Watch this new video about The Big Feed festival 2018 that captures all the stories of the day – enormous thanks to everyone who supported, participated, and came along. I loved writing a science show script about Banbury’s food heritage and delivering it with experiments by Andres Tretiakov.
The Big Feed festival 2018, as reported in The Banbury Guardian:
Coffee, chocolate, cake and curry sauce were all on the menu at this year’s Big Feed festival on Sunday 23rd September as the town celebrated its food heritage and thriving food industry.
A community event organised by Wykham Park Academy, held in Space Studio Banbury, and supported by Cherwell District Council and Visit Banbury, the festival brought together large and small food companies including Jacobs Douwe Egberts, Barry Callebaut, Limes Farm, Broughton Grounds Farm and McDonalds. The free lunch saw people’s plates packed with noodles by Malaysian Memories, chicken gumbo including meat by Betts Butchers, and Jamie Oliver Meal Creations rice, made in Banbury and donated by Fiddes Payne, plus locally-made samosas, bhajis and quiches. Vegetables and fruit were supplied by Produce Warriors, and chocolate for the fountains was donated by Callebaut. Mayor Shaida Hussain chaired a panel debate with local food experts on the future of food – hi-tech or traditional? and local eggs, honey, coffee and curry sauce were on sale.
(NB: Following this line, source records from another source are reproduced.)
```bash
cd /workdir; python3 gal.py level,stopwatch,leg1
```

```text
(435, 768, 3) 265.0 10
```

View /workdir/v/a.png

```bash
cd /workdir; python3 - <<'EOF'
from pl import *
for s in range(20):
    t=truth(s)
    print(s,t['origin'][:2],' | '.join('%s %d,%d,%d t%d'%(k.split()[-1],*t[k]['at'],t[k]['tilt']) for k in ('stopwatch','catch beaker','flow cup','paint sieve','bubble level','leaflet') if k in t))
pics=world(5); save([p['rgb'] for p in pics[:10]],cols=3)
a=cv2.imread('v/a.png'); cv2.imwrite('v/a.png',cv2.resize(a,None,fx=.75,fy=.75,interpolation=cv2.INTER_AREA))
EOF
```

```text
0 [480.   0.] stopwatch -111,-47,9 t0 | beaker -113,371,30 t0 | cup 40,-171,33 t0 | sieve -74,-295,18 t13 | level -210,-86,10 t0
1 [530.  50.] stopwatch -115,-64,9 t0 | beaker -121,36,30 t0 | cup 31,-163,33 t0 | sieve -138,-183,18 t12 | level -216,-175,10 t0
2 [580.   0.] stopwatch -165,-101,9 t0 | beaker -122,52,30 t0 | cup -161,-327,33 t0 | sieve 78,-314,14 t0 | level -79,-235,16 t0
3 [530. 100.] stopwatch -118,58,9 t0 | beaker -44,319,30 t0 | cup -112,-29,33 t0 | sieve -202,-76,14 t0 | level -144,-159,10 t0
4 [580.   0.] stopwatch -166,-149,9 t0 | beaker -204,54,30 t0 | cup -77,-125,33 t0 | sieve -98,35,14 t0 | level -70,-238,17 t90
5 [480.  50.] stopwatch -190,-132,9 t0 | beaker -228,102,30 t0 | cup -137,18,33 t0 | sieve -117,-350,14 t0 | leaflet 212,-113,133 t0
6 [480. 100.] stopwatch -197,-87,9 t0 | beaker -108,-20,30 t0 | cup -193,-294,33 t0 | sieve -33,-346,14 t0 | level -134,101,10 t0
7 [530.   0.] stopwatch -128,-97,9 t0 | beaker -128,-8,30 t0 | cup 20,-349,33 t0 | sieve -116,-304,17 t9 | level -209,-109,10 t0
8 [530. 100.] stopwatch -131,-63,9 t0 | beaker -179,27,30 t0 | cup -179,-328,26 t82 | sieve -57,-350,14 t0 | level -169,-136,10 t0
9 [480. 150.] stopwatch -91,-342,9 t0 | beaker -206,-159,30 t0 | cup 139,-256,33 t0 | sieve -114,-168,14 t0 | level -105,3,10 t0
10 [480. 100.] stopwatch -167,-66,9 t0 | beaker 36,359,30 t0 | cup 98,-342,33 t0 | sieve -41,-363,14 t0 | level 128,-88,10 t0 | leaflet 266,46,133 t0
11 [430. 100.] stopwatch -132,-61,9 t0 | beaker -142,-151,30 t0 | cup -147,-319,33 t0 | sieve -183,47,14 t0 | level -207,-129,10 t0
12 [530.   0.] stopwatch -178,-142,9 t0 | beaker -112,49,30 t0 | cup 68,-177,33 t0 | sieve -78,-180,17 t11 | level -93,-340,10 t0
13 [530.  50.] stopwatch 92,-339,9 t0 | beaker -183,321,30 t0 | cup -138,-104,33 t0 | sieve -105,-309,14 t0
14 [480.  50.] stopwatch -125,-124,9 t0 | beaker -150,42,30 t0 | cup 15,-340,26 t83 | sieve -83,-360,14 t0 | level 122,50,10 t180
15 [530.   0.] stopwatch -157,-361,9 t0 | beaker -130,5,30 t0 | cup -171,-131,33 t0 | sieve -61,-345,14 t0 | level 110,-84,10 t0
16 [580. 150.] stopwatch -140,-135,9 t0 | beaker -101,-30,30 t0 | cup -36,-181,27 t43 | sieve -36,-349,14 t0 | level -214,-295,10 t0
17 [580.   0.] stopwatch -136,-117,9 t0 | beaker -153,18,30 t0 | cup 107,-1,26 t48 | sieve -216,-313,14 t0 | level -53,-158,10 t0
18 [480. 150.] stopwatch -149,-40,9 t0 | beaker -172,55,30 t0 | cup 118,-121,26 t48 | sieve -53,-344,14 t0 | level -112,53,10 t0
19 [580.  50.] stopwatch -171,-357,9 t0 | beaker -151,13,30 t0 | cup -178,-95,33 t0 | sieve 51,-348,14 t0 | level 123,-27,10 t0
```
Festival-goers could use their mobile phones to log in to a new multi-player chef game Too Many Cooks made by sixth-formers at the school. Food science entertainment by Andres Tretiakov and Emma Walton included making slime from cornflour, exploding custard powder, growing snakes from sugar, and testing acids and alkalis using red cabbage. Local author Rebecca Mileham explained how rosewater is one ingredient of Banbury cakes, and that locally-grown roses and rhubarb went on display at the Great Exhibition of 1851 in London.